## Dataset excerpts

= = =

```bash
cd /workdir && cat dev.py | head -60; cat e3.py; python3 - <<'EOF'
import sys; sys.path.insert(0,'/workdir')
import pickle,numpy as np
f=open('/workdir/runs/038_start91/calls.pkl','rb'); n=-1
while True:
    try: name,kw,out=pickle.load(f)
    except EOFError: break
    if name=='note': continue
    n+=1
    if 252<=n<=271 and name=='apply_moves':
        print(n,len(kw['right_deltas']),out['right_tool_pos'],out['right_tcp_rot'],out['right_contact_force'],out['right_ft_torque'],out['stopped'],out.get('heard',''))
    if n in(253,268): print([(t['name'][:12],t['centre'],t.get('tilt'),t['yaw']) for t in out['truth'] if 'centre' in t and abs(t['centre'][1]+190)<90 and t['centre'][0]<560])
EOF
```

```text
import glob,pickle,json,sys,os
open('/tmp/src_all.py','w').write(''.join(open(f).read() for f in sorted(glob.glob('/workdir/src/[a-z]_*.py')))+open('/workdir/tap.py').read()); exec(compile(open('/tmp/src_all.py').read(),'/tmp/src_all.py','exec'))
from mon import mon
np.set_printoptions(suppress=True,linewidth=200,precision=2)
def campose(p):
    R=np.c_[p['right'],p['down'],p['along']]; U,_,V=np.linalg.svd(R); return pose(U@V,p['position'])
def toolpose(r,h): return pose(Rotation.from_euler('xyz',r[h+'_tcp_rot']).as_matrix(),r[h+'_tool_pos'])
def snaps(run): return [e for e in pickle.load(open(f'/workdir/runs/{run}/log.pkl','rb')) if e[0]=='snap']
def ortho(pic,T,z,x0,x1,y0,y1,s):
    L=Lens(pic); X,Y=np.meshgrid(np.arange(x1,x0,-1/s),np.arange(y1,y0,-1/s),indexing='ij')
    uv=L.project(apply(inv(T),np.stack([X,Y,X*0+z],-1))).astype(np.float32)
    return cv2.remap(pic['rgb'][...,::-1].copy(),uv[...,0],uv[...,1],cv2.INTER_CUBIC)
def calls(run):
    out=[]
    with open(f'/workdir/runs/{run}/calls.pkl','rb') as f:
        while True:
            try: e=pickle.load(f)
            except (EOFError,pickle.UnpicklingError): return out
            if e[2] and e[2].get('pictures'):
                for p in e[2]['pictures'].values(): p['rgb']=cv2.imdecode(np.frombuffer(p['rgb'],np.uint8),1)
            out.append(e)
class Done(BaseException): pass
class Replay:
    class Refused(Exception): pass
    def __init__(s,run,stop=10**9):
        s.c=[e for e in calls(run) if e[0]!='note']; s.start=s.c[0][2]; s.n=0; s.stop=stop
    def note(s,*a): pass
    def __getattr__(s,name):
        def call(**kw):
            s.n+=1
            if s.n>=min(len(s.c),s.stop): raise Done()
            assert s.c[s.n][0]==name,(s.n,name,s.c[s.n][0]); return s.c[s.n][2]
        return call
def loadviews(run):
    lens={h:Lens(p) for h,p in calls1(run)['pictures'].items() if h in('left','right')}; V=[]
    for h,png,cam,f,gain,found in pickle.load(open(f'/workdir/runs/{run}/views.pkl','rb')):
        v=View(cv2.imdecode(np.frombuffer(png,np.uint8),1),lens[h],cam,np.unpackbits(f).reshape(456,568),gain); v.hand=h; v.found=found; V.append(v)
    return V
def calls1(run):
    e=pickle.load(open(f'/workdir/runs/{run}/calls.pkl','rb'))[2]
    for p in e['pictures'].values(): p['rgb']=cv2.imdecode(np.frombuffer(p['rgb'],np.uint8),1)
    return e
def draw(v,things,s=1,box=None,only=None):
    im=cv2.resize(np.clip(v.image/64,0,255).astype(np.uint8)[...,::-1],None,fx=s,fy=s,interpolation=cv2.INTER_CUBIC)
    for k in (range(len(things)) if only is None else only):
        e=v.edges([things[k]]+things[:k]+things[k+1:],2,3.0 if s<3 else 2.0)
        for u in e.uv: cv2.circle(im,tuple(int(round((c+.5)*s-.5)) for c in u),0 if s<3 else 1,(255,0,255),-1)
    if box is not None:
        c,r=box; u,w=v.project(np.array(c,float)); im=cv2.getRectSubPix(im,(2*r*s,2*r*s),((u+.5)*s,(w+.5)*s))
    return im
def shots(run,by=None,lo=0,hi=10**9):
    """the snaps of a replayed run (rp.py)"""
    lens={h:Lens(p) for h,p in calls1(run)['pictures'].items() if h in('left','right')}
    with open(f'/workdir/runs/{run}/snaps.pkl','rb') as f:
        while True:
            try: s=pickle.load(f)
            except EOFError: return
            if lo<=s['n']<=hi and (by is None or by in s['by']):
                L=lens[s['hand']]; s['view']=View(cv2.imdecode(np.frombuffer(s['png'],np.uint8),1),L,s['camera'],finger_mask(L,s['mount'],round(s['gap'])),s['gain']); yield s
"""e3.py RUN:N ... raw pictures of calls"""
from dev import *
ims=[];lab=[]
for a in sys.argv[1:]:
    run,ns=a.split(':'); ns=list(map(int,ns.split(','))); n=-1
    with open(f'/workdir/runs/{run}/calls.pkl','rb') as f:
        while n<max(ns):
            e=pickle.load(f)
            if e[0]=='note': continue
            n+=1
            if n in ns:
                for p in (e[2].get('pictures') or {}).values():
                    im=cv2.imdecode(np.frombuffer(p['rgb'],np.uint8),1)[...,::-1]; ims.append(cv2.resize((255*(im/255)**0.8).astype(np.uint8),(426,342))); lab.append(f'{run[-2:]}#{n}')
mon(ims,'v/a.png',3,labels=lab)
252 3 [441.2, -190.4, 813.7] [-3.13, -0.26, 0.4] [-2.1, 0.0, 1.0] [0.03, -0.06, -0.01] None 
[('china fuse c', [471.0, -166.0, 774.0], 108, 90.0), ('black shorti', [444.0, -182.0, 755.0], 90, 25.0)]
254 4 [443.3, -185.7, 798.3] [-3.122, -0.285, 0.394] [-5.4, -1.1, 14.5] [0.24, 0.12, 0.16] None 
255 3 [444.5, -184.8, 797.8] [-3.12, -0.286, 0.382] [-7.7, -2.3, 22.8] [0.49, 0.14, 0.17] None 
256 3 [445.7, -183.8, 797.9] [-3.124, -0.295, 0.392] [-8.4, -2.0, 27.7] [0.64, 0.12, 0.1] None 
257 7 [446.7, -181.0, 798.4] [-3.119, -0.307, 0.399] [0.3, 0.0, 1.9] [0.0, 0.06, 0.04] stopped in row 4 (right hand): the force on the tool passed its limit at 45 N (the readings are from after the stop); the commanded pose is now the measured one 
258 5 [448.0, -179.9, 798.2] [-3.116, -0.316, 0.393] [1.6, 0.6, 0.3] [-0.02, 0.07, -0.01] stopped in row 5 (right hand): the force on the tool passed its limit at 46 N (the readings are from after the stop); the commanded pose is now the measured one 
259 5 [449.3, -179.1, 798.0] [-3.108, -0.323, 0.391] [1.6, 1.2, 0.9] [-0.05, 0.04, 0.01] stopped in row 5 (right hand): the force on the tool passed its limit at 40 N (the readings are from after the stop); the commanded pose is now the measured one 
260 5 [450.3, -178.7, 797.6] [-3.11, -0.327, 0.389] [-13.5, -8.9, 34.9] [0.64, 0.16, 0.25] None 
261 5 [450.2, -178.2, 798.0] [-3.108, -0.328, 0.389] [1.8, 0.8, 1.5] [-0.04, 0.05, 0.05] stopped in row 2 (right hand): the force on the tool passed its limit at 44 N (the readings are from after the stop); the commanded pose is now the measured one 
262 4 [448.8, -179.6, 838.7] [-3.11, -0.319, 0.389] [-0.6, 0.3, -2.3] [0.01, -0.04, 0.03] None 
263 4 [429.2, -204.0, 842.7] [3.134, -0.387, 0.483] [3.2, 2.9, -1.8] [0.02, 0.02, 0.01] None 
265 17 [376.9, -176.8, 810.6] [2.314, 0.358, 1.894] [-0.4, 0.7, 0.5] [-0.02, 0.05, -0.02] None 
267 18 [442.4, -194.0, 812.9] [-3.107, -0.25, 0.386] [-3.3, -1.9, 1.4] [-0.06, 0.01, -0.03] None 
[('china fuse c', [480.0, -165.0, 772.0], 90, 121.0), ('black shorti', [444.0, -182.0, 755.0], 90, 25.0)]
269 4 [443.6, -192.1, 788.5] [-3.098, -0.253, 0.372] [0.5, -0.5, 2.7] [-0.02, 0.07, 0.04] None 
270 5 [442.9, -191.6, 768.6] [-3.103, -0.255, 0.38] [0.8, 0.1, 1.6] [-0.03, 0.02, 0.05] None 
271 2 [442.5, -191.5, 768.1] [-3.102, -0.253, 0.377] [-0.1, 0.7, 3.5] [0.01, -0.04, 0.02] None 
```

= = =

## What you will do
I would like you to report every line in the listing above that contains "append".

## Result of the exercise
            out.append(e)
        v=View(cv2.imdecode(np.frombuffer(png,np.uint8),1),lens[h],cam,np.unpackbits(f).reshape(456,568),gain); v.hand=h; v.found=found; V.append(v)
                    im=cv2.imdecode(np.frombuffer(p['rgb'],np.uint8),1)[...,::-1]; ims.append(cv2.resize((255*(im/255)**0.8).astype(np.uint8),(426,342))); lab.append(f'{run[-2:]}#{n}')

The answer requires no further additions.